Archive for the ‘Secured Transactions’ Category

WA Legal Roundup – Washington Supreme Court

June 25, 2009

Woohoo! A milestone! The first new opinion to grace the new site! I’m a little excited.

Estate of Haselwood v. Bremerton Ice Arena, Inc.

I love it when the title of a case immediately makes you think of an Agatha Christie novel. Death and intrigue on ice. Did it involve a love affair between an ice skating couple that turned sour when the rink manager became involved? Not quite.

See, the Haselwoods lend money to BIA to construct an ice arena on land owned by the City. BIA secured the loan with the land the ice rink would be on, but which they didn’t actually own (oops), as well as the improvements on the land. Starting to sound like a bar question yet? The Haselwoods recorded. There, now its a bar question.

RV cleared the site, along with adding drainage and some pipes and paving. BIA changed up the scope, which increased the costs. BIA refused to pay and RV filed a mechanic’s lien. I know what you’re thinking. You’re thinking what I’m thinking. Mechanic’s lien? Anyhow, the mechanics lien was put into place before the Haselwoods recorded.

Side note: Really? Throw this in after you tell us the Haselwoods recorded? What kind of bar question is this? How about we just list things chronologically. “RV delivered equipment to the site. Due to non-payment by BIA, RV filed a mechanics lien, after which the Haselwoods recorded their security interest.” Maybe? But, as my high school french teacher used to say, “Let us get back to our sheep.”

The Haselwoods, of course, say that the land is public and not subject to a lien. They are right. BIA only owned the improvements, and RCW 60.04.061 (lien priority statute) only applies to things that you, you know, actually own yourself. In addition, you can’t have a mechanic’s lien on public land:

Washington courts have repeatedly held since 1931 public property cannot be subject to a mechanic’s lien. Hall & Olswang v. Aetna Cas. & Sur. Co., 161 Wash. 38, 47, 296 P. 162 (1931); see Hewson Constr., Inc. v. Reintree Corp., 101 Wn.2d 819, 828-29, 685 P.2d 1062 (1984); 3A Indus., Inc. v. Turner Constr. Co., 71 Wn. App. 407, 411, 869 P.2d 65 (1993). RV has put forth no compelling reason to abandon this well-established principle, so we decline to do so. Since the underlying real property here is public land owned by the City, it is not subject to a lien.
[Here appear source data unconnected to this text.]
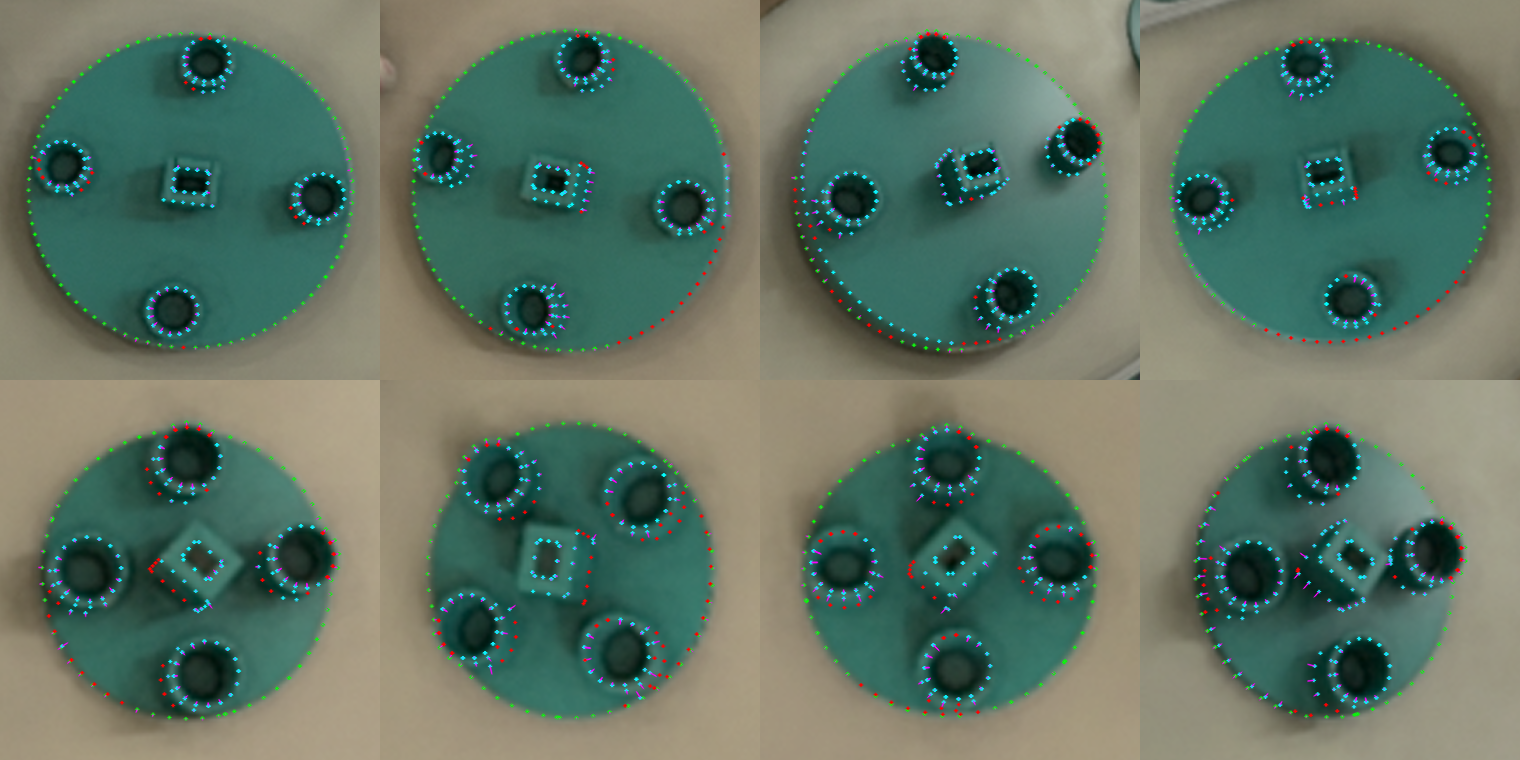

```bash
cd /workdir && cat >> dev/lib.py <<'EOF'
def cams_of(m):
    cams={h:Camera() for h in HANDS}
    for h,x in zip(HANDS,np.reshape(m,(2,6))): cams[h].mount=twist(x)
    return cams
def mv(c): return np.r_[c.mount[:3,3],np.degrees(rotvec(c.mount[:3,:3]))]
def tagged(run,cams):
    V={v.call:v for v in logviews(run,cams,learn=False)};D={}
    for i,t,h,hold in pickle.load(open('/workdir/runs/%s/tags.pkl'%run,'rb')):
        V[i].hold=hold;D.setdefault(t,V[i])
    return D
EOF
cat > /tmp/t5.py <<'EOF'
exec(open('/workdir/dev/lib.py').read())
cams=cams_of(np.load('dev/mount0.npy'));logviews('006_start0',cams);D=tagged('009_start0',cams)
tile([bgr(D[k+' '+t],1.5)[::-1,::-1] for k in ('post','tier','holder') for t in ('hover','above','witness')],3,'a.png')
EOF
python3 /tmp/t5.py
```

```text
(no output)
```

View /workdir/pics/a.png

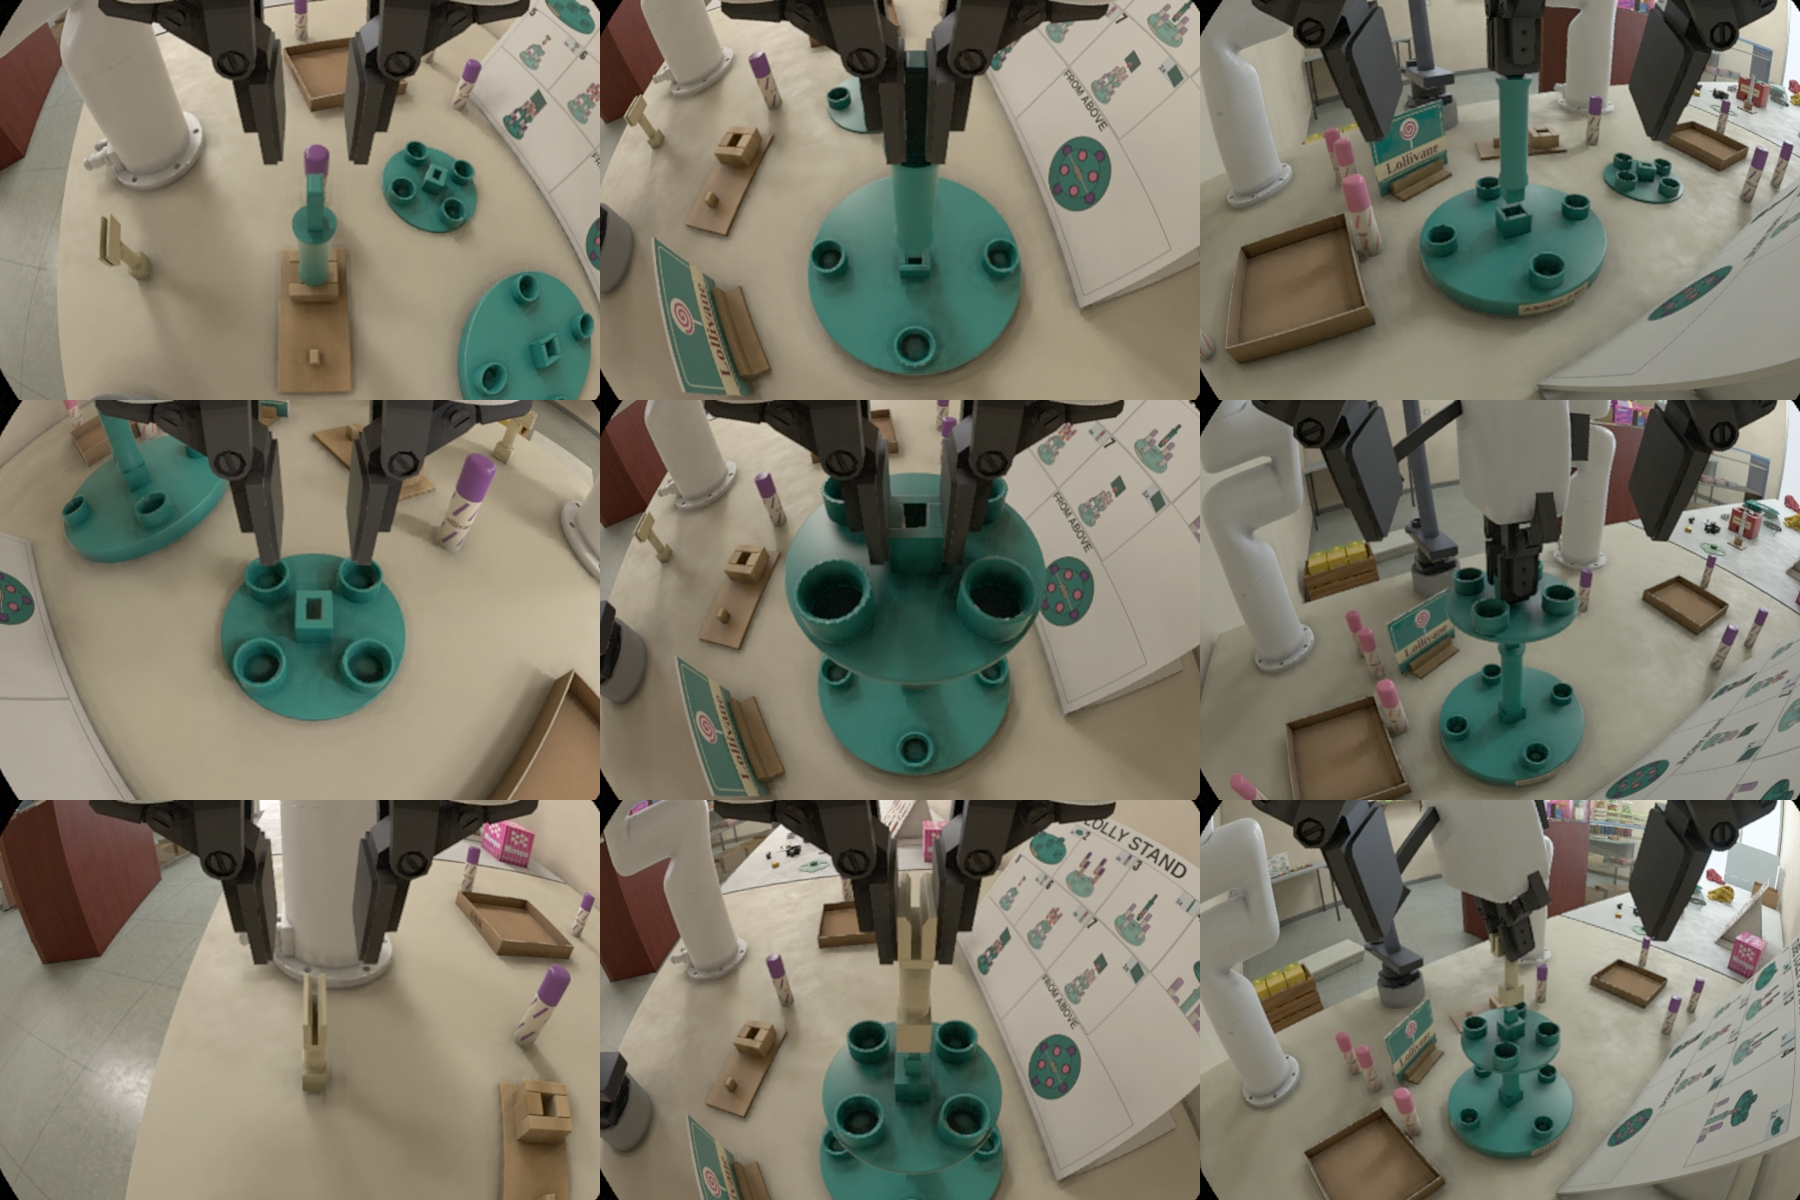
However, RV does take priority over the Haselwoods as to improvements on the land.

Now here’s the funny part. The Haselwoods were the appellants. The court affirmed the court of appeals in its entirety (the Haselwoods were trying to say that RV didn’t have priority in improvements…a pretty weak argument). RV would thus be entitled to RAP 18.1 attorneys fees.

That is, if they would have requested them in their opening brief. Ooops.

The dissent would hold that, since the mechanics lien applies to parcels of land, and the deed of trust said that the improvements would remain the personal property of BIA for the duration of the underlying agreement between BIA and the Haselwoods, that RV doesn’t fall within the mechanic’s lien statute. My only problem with that analysis, RV was never a party to the agreement between BIA and the Haselswoods, and the improvements should carry an objective standard.